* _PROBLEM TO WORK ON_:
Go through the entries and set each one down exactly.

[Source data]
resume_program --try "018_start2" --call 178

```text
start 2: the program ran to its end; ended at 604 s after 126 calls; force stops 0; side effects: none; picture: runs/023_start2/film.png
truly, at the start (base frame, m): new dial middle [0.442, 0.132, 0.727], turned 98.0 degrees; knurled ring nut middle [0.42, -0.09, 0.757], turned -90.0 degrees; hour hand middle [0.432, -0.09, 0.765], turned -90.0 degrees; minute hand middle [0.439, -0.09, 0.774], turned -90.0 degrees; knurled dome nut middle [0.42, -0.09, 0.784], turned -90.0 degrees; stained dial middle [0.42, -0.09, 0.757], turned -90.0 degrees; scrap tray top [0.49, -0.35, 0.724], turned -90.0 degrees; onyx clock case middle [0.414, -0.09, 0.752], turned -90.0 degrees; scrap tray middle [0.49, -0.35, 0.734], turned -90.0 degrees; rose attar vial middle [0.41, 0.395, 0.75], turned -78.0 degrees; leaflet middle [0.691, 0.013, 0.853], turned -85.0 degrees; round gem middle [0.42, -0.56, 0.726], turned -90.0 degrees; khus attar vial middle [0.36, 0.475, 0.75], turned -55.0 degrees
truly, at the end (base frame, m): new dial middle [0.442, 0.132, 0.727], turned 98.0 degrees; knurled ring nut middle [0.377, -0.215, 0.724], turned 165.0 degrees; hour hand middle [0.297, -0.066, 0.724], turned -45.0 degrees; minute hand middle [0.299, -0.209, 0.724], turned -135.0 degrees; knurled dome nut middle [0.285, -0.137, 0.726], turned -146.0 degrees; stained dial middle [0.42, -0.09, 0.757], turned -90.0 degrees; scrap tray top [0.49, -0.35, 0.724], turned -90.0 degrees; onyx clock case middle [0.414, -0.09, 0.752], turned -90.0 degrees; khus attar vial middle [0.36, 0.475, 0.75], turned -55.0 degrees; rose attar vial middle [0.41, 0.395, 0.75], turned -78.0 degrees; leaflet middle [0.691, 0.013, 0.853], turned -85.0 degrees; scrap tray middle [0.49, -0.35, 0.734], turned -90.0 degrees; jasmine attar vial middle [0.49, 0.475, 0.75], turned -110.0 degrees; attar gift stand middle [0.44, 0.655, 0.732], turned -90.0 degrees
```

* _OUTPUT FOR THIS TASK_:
resume_program --try "018_start2" --call 178

```text
start 2: the program ran to its end; ended at 604 s after 126 calls; force stops 0; side effects: none; picture: runs/023_start2/film.png
truly, at the start (base frame, m): new dial middle [0.442, 0.132, 0.727], turned 98.0 degrees; knurled ring nut middle [0.42, -0.09, 0.757], turned -90.0 degrees; hour hand middle [0.432, -0.09, 0.765], turned -90.0 degrees; minute hand middle [0.439, -0.09, 0.774], turned -90.0 degrees; knurled dome nut middle [0.42, -0.09, 0.784], turned -90.0 degrees; stained dial middle [0.42, -0.09, 0.757], turned -90.0 degrees; scrap tray top [0.49, -0.35, 0.724], turned -90.0 degrees; onyx clock case middle [0.414, -0.09, 0.752], turned -90.0 degrees; scrap tray middle [0.49, -0.35, 0.734], turned -90.0 degrees; rose attar vial middle [0.41, 0.395, 0.75], turned -78.0 degrees; leaflet middle [0.691, 0.013, 0.853], turned -85.0 degrees; round gem middle [0.42, -0.56, 0.726], turned -90.0 degrees; khus attar vial middle [0.36, 0.475, 0.75], turned -55.0 degrees
truly, at the end (base frame, m): new dial middle [0.442, 0.132, 0.727], turned 98.0 degrees; knurled ring nut middle [0.377, -0.215, 0.724], turned 165.0 degrees; hour hand middle [0.297, -0.066, 0.724], turned -45.0 degrees; minute hand middle [0.299, -0.209, 0.724], turned -135.0 degrees; knurled dome nut middle [0.285, -0.137, 0.726], turned -146.0 degrees; stained dial middle [0.42, -0.09, 0.757], turned -90.0 degrees; scrap tray top [0.49, -0.35, 0.724], turned -90.0 degrees; onyx clock case middle [0.414, -0.09, 0.752], turned -90.0 degrees; khus attar vial middle [0.36, 0.475, 0.75], turned -55.0 degrees; rose attar vial middle [0.41, 0.395, 0.75], turned -78.0 degrees; leaflet middle [0.691, 0.013, 0.853], turned -85.0 degrees; scrap tray middle [0.49, -0.35, 0.734], turned -90.0 degrees; jasmine attar vial middle [0.49, 0.475, 0.75], turned -110.0 degrees; attar gift stand middle [0.44, 0.655, 0.732], turned -90.0 degrees
```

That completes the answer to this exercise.